Assorted vegetables for the winter

Ingredients for the preparation of mixed vegetables for the winter

For 1 three-liter jar:

  1. Cucumbers 600 grams
  2. Tomatoes 600 grams
  3. Bulgarian pepper (any color) 6-7 pieces of medium size (approximate circumference of 1 peppercorn near the stalk up to 5 centimeters, length up to 8 centimeters).
  4. Black peppercorns 3 pieces
  5. Allspice 5 peas
  6. Dill with umbrellas fresh 3 branches
  7. 4-pronged garlic
  8. Horseradish leaves 3 pieces

For pouring on 1 three-liter jar:

  1. Distilled pure water 1.5 liters
  2. Sugar 1 tablespoon with a slide
  3. Salt 2 tablespoons without a slide
  4. Vinegar 9% 2 tablespoons
  • Main ingredients: Cucumber, Pepper, Tomato
  • Serving 1 serving
  • World Cuisine


Tablespoon, Deep bowl - 3 pieces, Knife, Cutting board, Kettle, Colander, Stove, Deep plate, Three-liter sterilized can, Deep pan, Metal lid for preservation sterilized, Table, Kitchen towel, Preservation key, Wool blanket

Cooking mixed vegetables for the winter:

Step 1: prepare the vegetables.

Sort out the cucumbers, spoiled and rotten, remove. Rinse them, place in a deep bowl and soak in cold running water on 2 hours. Then drain the water and let the cucumbers dry. Tomatoes for this type of preservation should be firm, dense, preferably a sort of "cream", elongated. Sort the tomatoes, leave only strong, healthy fruits without dents, damage or rot. Rinse the tomatoes under running cold water. Place in a deep bowl and let them dry. Bell peppers, rinse under running water, remove the stalk with a knife, peel the seeds, veins and rinse the peppercorns in the water inside and out again. Then cut the pepper into 2 - 3 parts on a cutting board with a knife. Place prepared pepper in a deep bowl. Boil a full kettle of plain running water. Put fresh dill greens with umbrellas and fresh horseradish leaves in a colander, rinse under cold running water, set it over the sink and after boiling water, pour greens over boiling water. Let it cool and then shake off excess liquid over the sink. Peel the garlic and put together with the herbs in a deep plate.

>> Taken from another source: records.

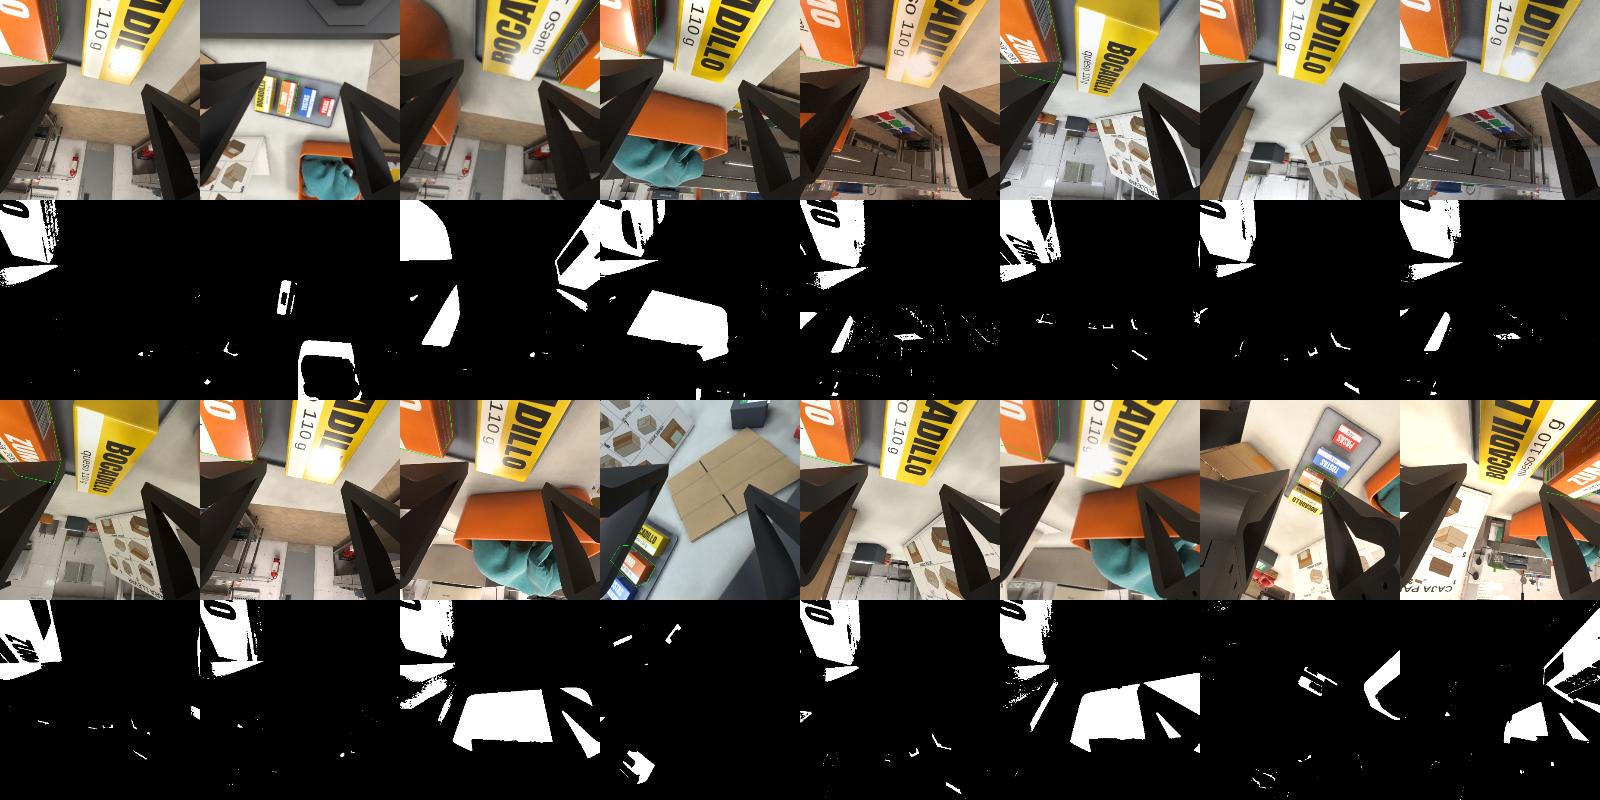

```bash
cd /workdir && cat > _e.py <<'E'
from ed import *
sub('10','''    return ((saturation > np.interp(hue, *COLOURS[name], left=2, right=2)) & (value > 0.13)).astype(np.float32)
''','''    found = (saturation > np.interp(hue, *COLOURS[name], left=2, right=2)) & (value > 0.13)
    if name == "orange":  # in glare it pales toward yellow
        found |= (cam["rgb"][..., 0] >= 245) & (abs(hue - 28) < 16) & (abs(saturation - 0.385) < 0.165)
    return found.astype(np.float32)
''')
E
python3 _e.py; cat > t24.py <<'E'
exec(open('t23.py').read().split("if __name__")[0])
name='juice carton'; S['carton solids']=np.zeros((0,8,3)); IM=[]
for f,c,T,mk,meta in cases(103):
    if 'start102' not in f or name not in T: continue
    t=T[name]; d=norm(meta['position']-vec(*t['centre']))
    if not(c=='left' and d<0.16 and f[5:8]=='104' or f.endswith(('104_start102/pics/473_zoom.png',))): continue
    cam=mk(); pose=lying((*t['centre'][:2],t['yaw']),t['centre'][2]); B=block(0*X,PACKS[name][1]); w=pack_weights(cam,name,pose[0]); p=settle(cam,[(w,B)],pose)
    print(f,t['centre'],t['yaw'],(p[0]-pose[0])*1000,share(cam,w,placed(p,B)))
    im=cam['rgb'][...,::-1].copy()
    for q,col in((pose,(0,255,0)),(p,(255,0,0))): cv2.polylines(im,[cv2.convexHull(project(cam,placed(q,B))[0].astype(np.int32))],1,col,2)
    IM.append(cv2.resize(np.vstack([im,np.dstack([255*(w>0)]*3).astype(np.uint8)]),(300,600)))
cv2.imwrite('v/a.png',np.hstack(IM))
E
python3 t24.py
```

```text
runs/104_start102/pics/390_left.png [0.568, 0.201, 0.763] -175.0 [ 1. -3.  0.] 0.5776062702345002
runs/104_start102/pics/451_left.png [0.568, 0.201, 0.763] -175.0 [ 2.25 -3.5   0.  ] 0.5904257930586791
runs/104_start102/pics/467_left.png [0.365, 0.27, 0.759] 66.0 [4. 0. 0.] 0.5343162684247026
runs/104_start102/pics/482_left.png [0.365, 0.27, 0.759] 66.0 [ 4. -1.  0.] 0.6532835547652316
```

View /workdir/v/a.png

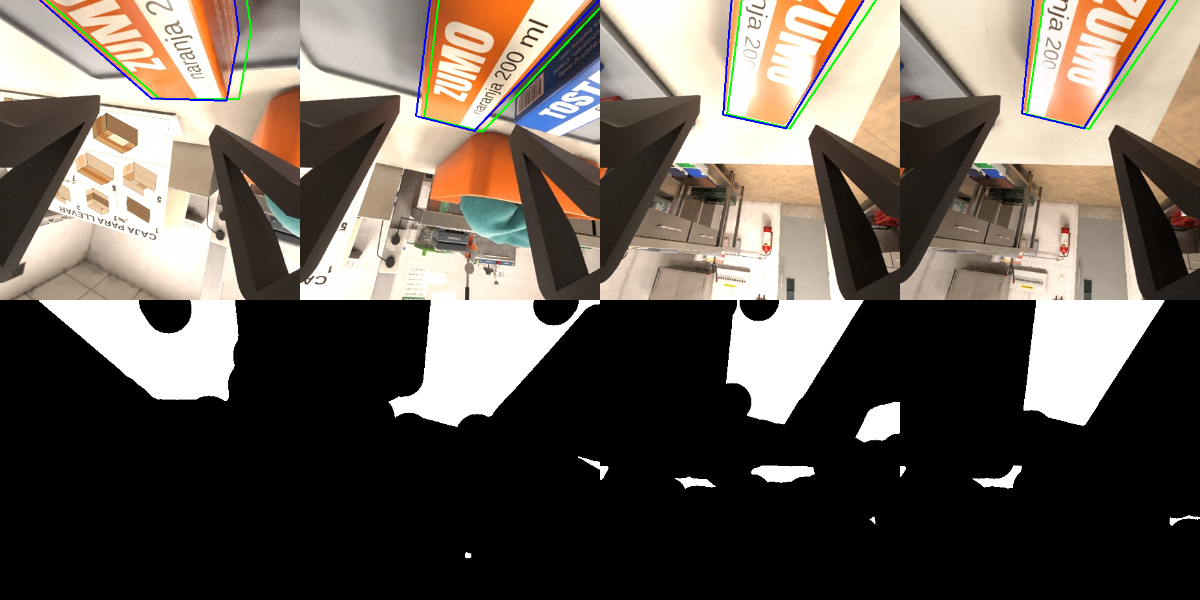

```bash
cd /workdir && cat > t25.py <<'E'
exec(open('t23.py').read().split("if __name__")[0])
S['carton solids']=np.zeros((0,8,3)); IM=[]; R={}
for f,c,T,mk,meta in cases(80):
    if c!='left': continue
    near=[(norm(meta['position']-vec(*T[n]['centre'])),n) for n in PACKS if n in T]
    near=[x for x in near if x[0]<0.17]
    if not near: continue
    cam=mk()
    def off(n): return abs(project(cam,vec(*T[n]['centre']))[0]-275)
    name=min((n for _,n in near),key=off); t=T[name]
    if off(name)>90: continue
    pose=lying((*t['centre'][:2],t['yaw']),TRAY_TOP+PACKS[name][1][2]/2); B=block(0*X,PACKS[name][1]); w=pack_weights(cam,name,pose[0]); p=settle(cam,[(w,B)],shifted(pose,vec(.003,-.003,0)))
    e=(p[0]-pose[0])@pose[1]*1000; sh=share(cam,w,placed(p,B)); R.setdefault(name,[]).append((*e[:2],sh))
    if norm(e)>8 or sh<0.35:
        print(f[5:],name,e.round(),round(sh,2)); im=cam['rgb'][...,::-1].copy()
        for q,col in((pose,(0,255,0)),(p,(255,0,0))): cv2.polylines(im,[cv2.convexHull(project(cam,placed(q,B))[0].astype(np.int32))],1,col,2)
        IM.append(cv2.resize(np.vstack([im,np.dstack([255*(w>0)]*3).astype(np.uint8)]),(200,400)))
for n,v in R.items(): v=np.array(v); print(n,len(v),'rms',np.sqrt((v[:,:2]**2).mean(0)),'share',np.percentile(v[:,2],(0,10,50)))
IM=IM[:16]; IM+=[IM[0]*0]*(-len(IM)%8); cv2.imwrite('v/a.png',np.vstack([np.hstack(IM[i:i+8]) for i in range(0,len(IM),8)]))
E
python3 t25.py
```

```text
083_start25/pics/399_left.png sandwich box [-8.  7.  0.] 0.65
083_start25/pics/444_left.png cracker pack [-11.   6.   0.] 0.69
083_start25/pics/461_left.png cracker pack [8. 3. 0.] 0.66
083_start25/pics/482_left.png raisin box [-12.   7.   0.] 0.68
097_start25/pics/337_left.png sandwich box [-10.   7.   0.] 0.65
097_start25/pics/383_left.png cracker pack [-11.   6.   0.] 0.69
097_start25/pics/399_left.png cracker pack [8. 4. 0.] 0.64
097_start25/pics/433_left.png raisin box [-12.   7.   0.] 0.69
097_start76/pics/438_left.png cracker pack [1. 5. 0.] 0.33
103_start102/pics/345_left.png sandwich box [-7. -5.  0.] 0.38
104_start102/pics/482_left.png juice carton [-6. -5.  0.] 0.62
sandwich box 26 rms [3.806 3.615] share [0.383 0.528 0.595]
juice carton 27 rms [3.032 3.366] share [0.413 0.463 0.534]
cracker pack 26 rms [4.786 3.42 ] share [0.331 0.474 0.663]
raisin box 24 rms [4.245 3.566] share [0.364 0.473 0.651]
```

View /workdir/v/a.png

Step 2: preserve the mixed vegetables for the winter.

Put the prepared ingredients in a sterilized three-liter jar in the following sequence: horseradish leaves, garlic, black peppercorns, allspice, dill, peppers, tomatoes, cucumbers. Stack vegetables tightly, but try not to crush them once again, from this they are deformed and burst. Turn the stove to a high level and place a pot of clean distilled water on it. Bring it to a boil and fill it in a jar of vegetables. Cover the jar with a sterilized lid for preservation and let the vegetables warm in boiling water for 15 minutes. Make a tourniquet from a kitchen towel, put it on a jar so that it holds the lid, and slowly drain the water back into the pan, remove the lid, put the jar on the table. Then bring the water in the pan to a boil on the stove, turned on a strong level, add salt, boil the sugar for 1 to 2 minutes until the sugar and salt are completely dissolved. Pour hot mixed vegetables so that it reaches the very edge of the neck, cover the jar with a sterilized metal lid for preservation and close it with a preservation key. With a kitchen towel, turn the jar upside down, place it on the floor and wrap it in a woolen blanket so that there are no gaps, so the vegetable assortment cools down for 2 - 3 days without sudden changes in temperature. Put the cooled cans in a dark cool place, it can be a pantry, a cellar or a cellar.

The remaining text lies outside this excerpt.